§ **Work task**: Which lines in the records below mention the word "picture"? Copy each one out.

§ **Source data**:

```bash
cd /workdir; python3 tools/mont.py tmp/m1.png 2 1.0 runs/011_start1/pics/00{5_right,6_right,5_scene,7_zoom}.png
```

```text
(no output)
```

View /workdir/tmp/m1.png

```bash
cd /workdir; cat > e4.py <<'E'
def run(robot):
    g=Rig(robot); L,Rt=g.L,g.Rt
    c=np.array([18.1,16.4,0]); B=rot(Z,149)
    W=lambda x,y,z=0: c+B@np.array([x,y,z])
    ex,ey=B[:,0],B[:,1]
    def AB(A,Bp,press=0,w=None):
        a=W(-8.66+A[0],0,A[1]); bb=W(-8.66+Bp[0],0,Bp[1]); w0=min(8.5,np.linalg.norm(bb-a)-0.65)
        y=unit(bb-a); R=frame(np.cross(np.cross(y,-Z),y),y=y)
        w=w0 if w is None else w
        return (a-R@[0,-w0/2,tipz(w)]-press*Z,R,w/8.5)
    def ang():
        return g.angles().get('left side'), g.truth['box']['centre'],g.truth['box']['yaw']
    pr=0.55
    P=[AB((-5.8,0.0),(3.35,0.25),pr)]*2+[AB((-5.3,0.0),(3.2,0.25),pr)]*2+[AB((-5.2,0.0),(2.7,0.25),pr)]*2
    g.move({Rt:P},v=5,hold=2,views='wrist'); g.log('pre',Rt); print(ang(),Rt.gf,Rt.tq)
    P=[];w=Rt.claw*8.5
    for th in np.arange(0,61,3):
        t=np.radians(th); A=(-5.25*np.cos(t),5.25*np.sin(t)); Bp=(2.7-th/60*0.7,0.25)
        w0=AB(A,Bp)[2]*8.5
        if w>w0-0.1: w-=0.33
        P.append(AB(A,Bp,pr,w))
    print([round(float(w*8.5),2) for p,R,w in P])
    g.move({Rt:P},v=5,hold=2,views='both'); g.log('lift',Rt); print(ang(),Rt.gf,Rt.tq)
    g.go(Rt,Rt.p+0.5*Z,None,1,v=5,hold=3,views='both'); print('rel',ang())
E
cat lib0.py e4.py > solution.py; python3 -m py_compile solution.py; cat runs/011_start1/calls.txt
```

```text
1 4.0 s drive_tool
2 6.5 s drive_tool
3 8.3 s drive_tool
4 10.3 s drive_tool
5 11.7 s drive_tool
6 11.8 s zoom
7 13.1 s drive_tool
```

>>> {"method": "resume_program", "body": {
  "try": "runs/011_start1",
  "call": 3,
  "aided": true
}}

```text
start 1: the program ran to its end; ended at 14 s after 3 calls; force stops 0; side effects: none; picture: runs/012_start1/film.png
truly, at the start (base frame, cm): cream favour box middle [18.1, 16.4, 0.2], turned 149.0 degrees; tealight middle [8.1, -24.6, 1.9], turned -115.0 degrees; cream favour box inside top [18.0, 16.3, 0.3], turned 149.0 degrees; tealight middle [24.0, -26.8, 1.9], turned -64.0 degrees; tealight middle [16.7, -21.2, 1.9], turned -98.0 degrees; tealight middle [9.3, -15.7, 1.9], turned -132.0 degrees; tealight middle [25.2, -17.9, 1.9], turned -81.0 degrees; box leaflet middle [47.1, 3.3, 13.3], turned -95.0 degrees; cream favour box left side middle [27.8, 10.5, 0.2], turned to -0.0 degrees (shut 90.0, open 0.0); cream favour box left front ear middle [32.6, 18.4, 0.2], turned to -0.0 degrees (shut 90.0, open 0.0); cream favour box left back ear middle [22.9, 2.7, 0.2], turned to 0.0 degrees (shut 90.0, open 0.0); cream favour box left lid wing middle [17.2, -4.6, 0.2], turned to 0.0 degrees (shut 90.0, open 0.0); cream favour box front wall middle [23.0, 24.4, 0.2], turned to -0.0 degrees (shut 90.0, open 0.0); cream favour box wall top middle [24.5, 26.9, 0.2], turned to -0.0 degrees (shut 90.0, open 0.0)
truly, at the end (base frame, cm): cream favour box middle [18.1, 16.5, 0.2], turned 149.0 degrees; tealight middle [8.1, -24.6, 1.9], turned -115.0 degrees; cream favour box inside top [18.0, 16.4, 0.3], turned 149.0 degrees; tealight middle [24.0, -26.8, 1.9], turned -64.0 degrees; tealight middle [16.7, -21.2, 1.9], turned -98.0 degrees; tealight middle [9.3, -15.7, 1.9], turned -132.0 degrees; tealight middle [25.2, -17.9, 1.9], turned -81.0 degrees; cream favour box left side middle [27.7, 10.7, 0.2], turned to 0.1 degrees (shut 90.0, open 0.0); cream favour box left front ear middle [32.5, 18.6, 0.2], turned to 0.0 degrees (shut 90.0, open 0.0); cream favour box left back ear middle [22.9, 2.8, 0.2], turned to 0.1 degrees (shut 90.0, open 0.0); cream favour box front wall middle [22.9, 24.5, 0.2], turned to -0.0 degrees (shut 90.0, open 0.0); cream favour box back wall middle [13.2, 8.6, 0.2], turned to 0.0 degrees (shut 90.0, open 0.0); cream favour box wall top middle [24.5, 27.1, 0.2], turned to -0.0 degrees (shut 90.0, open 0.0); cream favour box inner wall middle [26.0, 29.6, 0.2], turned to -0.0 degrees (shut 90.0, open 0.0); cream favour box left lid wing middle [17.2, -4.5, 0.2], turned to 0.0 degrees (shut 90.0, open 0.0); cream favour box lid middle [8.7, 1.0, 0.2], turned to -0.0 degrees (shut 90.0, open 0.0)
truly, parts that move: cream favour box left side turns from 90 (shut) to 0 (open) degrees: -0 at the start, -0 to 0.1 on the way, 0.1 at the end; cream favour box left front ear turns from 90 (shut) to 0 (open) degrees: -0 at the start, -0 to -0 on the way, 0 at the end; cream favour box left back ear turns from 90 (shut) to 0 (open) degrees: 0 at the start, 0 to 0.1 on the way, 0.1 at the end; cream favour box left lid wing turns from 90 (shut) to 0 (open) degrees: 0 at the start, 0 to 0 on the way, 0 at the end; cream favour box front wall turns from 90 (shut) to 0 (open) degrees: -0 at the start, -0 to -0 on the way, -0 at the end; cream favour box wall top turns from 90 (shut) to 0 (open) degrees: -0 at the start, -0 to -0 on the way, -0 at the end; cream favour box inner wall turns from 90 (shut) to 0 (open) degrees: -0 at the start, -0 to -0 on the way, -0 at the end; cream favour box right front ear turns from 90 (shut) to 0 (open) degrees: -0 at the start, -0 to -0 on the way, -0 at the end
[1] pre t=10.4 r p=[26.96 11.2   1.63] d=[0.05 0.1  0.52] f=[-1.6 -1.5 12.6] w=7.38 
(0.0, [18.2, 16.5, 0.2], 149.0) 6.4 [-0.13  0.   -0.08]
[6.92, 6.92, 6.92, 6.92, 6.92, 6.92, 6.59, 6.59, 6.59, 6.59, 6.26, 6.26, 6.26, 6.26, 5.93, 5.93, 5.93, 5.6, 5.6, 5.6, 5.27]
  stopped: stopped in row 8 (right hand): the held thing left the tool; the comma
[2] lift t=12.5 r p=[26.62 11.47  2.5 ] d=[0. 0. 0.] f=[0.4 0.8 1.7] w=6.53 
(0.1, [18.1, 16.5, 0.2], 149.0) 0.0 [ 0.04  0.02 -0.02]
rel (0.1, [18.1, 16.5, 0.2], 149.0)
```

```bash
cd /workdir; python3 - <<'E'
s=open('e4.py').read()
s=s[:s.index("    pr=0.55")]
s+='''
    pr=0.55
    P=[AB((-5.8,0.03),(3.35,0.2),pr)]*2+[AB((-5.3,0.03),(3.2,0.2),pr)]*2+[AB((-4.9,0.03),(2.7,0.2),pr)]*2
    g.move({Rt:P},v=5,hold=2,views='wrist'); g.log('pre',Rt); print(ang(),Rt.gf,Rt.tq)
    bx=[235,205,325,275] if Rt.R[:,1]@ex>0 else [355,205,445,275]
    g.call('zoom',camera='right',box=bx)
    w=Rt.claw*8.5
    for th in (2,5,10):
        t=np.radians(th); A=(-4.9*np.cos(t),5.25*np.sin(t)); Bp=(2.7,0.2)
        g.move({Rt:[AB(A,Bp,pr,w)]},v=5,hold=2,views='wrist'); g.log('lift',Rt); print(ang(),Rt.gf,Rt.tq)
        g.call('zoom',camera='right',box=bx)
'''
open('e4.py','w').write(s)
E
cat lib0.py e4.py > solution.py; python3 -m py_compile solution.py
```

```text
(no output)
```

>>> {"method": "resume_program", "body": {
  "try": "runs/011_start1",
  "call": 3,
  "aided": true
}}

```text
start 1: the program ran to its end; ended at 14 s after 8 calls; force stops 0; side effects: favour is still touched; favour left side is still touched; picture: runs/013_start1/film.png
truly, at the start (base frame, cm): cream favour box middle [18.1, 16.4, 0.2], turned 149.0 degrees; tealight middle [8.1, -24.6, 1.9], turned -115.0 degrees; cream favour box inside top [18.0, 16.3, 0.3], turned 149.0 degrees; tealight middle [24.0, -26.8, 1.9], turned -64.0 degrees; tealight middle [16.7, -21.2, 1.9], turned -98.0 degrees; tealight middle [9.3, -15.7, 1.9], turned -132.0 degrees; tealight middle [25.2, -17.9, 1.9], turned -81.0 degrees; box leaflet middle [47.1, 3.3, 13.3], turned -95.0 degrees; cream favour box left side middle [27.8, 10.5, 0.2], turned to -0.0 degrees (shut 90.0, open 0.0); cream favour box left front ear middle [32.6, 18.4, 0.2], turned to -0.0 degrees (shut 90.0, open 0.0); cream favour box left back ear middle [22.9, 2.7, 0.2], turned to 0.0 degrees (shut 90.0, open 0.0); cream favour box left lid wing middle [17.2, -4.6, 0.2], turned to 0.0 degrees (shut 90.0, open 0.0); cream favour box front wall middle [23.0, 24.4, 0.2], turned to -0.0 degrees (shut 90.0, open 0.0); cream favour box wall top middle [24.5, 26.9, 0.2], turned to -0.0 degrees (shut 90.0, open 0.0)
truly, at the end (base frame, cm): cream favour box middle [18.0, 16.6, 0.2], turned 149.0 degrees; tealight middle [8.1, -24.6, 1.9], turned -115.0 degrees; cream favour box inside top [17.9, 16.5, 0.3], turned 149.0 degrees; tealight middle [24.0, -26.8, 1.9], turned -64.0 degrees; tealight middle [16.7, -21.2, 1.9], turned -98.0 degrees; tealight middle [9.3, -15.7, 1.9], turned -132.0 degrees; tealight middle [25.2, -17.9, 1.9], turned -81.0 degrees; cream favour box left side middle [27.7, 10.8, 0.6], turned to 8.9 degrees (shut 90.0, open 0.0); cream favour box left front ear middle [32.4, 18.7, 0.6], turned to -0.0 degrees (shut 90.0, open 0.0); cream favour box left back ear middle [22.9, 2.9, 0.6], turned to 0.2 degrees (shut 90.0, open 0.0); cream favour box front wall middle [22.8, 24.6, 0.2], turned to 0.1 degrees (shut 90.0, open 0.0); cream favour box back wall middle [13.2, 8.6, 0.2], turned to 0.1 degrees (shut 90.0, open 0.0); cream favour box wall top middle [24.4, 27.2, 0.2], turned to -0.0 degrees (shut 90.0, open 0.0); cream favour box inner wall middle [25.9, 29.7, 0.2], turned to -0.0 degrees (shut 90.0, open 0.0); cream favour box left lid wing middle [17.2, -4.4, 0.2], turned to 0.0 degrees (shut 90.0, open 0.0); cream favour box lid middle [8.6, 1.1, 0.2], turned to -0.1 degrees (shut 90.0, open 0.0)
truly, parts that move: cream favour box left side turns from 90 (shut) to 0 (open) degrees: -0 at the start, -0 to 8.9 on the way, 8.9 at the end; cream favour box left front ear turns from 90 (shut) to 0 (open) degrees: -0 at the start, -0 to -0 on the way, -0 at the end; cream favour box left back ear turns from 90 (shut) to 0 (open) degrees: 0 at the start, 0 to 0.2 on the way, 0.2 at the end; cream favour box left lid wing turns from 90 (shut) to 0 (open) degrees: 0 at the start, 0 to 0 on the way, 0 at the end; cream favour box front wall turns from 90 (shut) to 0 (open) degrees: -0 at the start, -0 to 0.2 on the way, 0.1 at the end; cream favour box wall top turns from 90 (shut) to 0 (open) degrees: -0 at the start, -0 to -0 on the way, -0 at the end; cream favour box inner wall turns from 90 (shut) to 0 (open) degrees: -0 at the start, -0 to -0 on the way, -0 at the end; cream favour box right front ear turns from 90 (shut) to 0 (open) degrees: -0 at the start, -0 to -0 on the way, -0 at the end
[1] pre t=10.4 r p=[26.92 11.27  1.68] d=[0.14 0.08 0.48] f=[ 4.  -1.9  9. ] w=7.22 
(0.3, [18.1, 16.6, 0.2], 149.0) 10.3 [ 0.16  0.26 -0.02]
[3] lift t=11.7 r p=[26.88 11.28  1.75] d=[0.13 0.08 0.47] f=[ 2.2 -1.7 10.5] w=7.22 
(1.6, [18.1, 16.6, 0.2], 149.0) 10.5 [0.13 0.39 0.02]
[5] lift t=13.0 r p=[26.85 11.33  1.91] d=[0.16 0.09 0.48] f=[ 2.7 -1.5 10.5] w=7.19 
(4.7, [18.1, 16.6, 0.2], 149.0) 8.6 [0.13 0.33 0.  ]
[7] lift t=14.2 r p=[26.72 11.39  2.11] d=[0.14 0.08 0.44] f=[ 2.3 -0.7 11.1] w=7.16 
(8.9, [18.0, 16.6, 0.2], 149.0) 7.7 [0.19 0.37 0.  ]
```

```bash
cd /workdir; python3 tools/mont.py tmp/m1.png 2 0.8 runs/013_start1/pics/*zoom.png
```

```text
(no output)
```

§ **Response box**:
start 1: the program ran to its end; ended at 14 s after 3 calls; force stops 0; side effects: none; picture: runs/012_start1/film.png
start 1: the program ran to its end; ended at 14 s after 8 calls; force stops 0; side effects: favour is still touched; favour left side is still touched; picture: runs/013_start1/film.png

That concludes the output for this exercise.